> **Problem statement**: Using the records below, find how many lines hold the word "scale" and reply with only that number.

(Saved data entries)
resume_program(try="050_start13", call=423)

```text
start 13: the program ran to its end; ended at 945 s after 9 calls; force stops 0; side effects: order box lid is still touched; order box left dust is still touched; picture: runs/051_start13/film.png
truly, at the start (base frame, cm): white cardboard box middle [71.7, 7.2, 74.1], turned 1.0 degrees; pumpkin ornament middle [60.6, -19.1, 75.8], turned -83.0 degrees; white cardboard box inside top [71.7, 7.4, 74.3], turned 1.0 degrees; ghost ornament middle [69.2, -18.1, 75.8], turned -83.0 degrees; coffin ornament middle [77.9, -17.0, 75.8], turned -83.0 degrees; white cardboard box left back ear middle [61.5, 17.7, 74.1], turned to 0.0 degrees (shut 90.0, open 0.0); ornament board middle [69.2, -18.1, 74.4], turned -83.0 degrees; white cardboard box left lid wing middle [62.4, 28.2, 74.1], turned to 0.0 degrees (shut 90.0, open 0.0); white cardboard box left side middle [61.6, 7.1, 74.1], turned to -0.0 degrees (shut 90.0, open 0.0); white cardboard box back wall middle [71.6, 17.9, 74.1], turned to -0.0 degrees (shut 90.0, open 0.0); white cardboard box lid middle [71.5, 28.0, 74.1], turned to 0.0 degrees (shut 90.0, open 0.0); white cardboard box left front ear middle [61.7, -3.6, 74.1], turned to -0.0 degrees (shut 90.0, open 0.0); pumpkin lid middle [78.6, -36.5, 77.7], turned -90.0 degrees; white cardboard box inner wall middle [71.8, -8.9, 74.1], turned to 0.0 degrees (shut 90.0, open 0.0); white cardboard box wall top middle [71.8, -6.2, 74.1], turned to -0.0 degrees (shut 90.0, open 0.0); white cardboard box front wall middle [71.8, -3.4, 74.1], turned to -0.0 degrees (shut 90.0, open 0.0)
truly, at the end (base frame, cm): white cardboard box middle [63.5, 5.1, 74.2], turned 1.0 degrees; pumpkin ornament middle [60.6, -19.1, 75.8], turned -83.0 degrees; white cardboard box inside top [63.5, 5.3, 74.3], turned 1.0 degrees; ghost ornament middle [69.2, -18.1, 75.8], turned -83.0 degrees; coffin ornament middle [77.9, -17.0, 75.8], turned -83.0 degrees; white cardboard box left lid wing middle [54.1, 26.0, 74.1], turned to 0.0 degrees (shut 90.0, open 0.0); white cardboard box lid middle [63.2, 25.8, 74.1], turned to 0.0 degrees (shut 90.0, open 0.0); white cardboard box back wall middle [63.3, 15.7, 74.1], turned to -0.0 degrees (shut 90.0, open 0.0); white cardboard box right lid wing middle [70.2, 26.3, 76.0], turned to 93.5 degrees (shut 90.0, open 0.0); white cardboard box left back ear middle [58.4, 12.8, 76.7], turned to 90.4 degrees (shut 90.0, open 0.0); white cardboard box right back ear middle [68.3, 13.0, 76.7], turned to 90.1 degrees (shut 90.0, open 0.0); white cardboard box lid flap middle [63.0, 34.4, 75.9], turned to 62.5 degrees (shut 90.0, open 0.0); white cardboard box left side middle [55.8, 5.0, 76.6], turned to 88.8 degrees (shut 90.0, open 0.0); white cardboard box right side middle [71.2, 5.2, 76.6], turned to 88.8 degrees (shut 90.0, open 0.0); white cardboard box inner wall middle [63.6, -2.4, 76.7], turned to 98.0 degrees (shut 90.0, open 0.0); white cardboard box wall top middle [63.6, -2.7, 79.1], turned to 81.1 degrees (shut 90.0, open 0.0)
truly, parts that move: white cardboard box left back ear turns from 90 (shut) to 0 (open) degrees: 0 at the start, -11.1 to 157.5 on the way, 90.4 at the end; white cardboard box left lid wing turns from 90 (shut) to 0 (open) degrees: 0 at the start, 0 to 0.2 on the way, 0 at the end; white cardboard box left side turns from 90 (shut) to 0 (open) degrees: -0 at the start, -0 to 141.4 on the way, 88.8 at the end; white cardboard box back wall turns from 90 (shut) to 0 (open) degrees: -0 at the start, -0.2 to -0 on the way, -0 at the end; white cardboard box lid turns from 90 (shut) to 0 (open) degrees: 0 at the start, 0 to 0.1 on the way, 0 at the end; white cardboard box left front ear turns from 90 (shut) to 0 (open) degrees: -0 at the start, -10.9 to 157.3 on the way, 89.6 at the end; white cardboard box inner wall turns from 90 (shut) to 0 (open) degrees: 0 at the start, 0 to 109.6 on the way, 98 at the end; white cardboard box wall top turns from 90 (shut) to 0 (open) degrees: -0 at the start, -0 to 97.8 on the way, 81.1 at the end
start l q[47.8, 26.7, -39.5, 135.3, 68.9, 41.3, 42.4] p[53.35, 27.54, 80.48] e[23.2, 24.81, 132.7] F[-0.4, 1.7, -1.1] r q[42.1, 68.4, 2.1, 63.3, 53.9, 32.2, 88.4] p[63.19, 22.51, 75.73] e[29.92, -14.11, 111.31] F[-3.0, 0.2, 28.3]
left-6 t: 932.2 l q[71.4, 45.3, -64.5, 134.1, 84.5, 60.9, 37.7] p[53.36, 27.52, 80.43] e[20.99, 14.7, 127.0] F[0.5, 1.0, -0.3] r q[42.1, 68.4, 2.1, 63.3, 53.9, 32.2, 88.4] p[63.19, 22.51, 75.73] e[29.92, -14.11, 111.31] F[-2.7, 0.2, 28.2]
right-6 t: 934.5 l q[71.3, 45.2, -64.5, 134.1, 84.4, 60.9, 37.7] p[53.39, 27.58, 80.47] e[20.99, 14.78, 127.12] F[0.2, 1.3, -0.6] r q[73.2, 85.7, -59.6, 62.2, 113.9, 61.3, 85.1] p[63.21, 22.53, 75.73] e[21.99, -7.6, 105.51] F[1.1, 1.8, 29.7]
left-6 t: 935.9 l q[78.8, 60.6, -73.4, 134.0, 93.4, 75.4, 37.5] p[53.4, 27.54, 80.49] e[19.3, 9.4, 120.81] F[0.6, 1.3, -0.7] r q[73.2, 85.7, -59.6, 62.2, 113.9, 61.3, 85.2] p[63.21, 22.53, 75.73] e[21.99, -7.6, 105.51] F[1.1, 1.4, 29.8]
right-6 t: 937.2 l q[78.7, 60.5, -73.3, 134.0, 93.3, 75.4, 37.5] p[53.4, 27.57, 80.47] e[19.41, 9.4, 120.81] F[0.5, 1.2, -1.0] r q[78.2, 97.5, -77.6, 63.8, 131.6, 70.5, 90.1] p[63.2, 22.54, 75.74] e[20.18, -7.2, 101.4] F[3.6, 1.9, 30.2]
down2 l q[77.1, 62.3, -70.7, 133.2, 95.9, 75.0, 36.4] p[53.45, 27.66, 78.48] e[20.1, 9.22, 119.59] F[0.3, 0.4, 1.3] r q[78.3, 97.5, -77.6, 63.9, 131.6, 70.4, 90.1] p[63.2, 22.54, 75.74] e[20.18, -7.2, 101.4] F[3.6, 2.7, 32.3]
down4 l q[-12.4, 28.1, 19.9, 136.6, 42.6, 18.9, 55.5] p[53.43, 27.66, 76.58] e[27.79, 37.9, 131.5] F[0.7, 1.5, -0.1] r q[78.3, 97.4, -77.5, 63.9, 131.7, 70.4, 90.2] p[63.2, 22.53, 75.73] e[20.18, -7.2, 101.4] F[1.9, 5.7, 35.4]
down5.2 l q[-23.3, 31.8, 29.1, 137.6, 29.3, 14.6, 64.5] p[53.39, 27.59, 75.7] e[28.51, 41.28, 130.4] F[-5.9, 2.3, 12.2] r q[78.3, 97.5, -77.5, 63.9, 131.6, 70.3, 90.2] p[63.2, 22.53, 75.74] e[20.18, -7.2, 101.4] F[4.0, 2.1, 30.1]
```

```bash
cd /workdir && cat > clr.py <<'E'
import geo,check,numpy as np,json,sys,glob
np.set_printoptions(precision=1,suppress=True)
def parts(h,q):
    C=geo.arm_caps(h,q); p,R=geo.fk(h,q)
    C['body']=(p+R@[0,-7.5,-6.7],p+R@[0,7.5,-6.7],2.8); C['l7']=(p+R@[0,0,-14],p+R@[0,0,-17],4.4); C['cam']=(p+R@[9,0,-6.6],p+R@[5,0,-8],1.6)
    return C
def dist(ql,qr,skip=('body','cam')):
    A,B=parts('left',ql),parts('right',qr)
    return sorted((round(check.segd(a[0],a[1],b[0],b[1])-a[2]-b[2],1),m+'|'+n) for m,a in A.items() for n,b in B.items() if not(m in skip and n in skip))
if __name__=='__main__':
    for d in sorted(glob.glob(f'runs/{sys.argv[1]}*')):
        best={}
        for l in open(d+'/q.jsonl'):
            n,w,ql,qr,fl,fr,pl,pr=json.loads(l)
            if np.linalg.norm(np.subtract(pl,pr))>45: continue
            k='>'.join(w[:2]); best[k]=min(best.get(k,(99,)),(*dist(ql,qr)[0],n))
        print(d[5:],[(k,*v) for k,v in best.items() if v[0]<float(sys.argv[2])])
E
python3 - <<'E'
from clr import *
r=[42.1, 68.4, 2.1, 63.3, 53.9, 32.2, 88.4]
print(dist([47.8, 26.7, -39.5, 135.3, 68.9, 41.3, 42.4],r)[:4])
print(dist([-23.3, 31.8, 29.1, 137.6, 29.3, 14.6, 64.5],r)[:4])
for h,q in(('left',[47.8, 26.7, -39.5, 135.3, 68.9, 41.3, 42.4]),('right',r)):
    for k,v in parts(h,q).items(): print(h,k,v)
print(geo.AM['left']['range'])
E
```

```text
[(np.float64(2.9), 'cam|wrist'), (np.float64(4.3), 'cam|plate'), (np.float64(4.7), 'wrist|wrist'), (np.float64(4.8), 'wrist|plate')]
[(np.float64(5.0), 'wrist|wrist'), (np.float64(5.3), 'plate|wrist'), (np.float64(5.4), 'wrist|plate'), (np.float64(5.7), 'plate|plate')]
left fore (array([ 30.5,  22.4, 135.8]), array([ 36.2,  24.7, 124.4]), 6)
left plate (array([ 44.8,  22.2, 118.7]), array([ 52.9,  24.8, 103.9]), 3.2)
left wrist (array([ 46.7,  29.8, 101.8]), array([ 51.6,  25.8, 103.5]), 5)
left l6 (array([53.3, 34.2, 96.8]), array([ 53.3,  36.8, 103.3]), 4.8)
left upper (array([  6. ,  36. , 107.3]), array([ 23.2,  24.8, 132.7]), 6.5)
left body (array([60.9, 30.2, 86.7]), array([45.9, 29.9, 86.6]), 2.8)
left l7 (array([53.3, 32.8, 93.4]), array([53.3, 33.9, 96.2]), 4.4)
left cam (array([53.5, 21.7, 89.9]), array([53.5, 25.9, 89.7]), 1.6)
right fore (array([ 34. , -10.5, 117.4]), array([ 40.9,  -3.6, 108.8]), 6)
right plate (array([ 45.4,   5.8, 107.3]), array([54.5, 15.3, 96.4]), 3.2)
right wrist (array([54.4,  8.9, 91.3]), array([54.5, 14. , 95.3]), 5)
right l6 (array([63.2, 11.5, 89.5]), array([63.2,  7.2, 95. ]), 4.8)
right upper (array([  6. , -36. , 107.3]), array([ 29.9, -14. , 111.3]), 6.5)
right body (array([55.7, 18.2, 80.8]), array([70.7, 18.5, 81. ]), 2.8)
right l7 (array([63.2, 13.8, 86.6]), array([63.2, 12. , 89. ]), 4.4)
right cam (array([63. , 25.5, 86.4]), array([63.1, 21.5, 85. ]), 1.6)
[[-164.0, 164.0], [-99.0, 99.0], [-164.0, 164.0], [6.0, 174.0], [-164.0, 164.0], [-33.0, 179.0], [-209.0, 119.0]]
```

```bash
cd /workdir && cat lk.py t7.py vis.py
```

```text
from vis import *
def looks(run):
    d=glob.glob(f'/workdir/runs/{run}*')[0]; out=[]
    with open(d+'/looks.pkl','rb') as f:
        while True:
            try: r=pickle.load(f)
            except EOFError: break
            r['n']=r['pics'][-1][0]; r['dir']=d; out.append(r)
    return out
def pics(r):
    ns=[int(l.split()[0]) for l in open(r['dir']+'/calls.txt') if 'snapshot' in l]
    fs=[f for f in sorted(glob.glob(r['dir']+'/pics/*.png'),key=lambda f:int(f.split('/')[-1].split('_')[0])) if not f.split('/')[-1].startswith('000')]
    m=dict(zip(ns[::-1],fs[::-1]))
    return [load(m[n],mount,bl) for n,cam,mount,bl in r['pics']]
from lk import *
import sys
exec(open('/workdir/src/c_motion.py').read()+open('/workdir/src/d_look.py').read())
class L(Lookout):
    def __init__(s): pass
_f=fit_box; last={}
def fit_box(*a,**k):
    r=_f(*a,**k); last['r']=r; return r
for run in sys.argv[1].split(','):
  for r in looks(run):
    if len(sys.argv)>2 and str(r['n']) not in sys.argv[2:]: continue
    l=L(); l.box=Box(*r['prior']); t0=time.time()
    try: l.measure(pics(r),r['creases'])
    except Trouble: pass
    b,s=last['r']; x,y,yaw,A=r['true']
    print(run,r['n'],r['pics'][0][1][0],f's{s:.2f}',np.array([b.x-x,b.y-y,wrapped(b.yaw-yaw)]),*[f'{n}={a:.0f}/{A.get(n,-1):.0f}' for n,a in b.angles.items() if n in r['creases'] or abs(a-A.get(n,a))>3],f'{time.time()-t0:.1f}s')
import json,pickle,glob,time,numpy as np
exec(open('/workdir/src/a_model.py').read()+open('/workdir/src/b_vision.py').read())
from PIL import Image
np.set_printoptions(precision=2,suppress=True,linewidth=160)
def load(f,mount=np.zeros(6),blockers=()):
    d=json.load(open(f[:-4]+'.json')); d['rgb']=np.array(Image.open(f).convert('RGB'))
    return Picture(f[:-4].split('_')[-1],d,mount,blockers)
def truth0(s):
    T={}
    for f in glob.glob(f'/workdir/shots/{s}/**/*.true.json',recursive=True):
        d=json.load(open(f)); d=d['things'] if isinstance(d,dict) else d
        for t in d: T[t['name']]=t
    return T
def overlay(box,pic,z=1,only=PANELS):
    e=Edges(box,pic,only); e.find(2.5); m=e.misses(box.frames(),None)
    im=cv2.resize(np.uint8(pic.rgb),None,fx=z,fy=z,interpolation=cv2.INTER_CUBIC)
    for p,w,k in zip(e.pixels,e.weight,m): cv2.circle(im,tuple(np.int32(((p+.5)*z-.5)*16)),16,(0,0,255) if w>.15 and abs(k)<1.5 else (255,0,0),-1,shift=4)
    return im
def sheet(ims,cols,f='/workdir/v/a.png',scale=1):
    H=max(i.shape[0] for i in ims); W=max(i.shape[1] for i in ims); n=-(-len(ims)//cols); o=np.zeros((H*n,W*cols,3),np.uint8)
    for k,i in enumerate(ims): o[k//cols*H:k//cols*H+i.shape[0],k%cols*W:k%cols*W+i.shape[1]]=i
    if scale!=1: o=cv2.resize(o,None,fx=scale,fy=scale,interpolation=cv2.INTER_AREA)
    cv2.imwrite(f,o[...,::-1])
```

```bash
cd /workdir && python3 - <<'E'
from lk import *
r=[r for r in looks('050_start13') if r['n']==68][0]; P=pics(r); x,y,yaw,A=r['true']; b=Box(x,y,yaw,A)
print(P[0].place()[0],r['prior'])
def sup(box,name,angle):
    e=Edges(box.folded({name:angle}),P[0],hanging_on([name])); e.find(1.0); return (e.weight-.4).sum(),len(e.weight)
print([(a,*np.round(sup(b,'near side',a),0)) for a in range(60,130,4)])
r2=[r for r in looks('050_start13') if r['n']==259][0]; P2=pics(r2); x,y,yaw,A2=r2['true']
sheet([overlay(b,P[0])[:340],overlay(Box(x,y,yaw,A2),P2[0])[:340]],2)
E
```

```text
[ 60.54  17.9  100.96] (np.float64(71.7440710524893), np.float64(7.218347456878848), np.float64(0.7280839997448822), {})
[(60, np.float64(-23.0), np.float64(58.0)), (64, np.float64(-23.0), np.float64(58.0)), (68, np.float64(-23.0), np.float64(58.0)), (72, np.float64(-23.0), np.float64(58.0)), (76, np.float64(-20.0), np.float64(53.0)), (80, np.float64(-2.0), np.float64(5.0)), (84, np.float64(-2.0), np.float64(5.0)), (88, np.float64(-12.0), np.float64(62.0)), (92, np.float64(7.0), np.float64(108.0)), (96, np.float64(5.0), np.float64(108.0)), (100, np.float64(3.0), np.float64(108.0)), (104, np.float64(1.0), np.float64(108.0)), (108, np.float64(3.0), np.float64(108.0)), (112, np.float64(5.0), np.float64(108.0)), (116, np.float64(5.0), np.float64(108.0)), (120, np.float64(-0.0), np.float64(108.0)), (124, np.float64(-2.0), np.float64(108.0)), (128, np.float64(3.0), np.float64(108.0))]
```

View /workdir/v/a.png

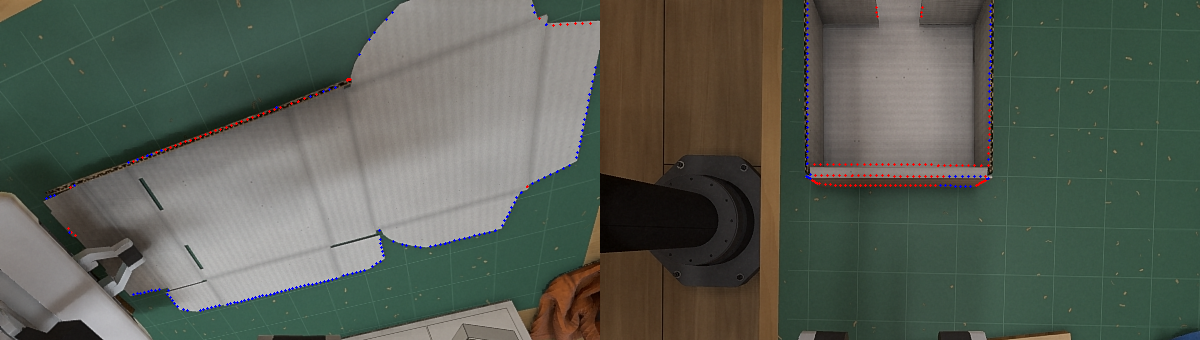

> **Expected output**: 2